Prosperity Gospel gains acceptance among evangelical church goers: study

by Chris Lange

Chris Lange, FISM News


The prosperity gospel is gaining popularity in evangelical churches. According to a recent study from Lifeway Research, 52% of Protestant churchgoers said that they are taught from the pulpit that the more money they give to the church or charities, the more God will bless them.

Additionally, 76% of regular church attendees believe that God wants them to prosper financially, compared to 69% who said the same in a 2017. Nearly half (45%) believe that, in order to receive material blessings from God, they must give Him something in return – a quid pro quo theology that only 26% percent agreed with in 2017.

“In the last five years, far more churchgoers are reflecting prosperity gospel teachings, including the heretical belief that material blessings are earned from God,” Lifeway Research Executive Director Scott McConnell said in a news release on the survey results. 

“It is possible the financial hits people have taken from inflation and the pandemic have triggered feelings of guilt for not serving God more. But Scripture does not teach that kind of direct connection,” he added.

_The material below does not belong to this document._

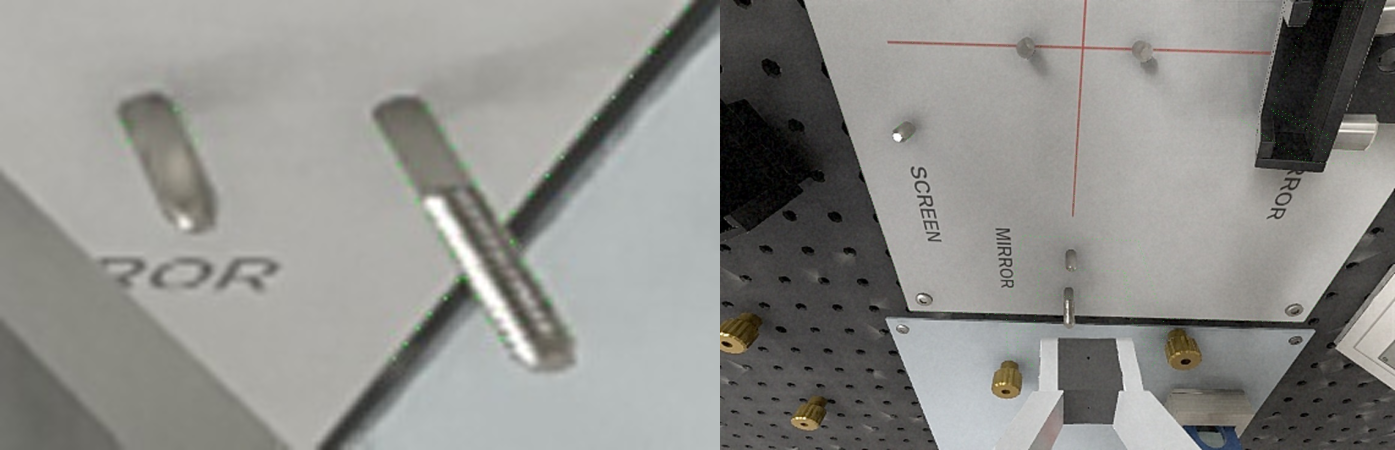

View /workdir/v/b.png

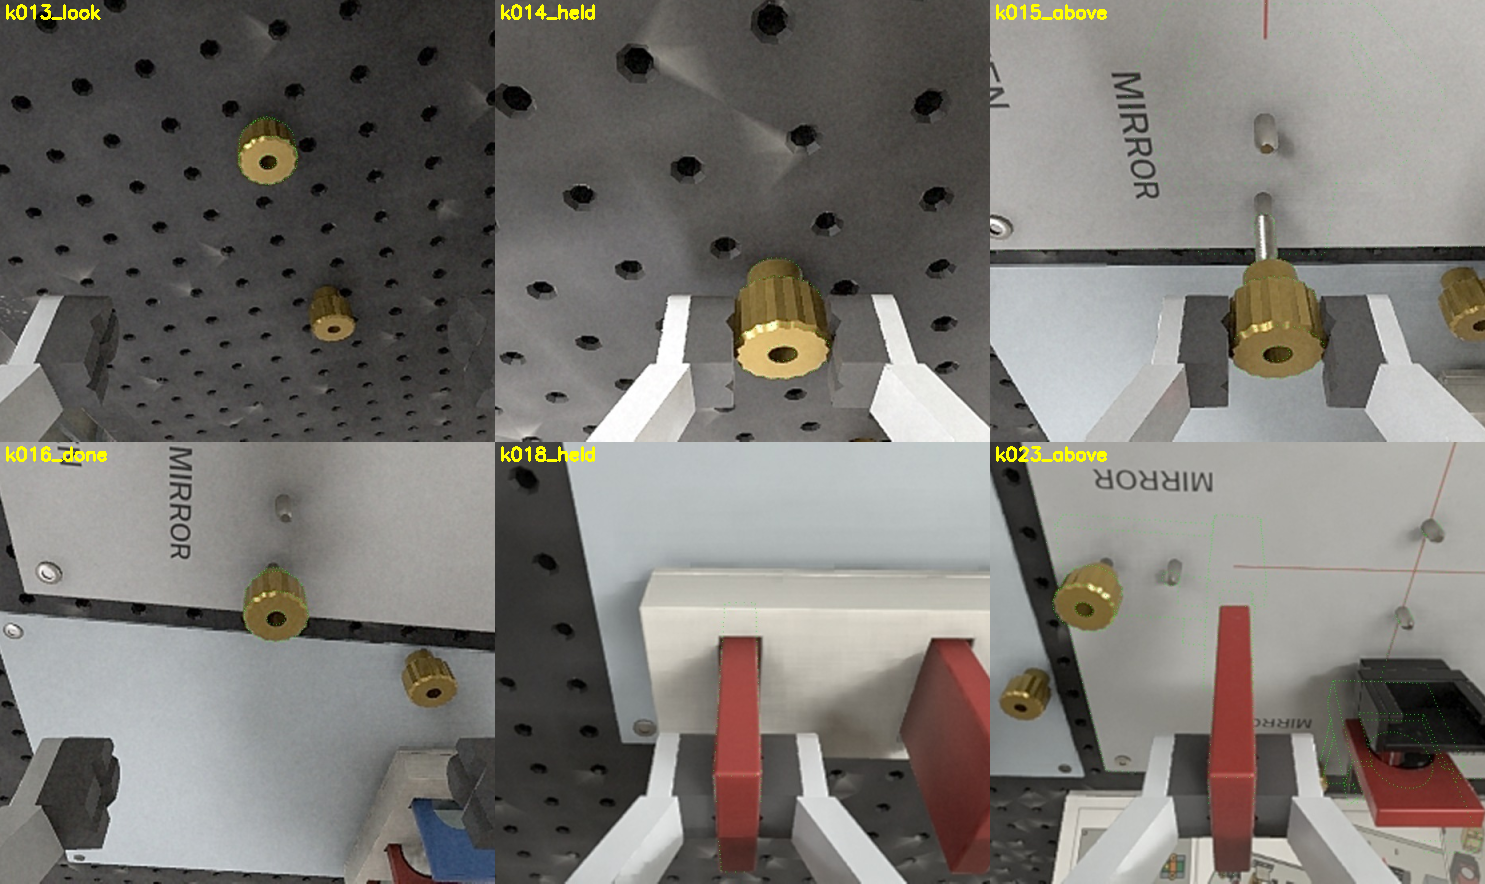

According to a 2017 Gospel Coalition article, the prosperity gospel (also known as the “Word of Faith” movement and, somewhat less glowingly, as the “health and wealth” or “name-it and claim-it” gospel) originated as an “offshoot of Pentecostalism” in the U.S. following World War II. 

Originally isolated to local congregations and tent revivals, the movement gained prominence in the 1980s with the rise of televangelism.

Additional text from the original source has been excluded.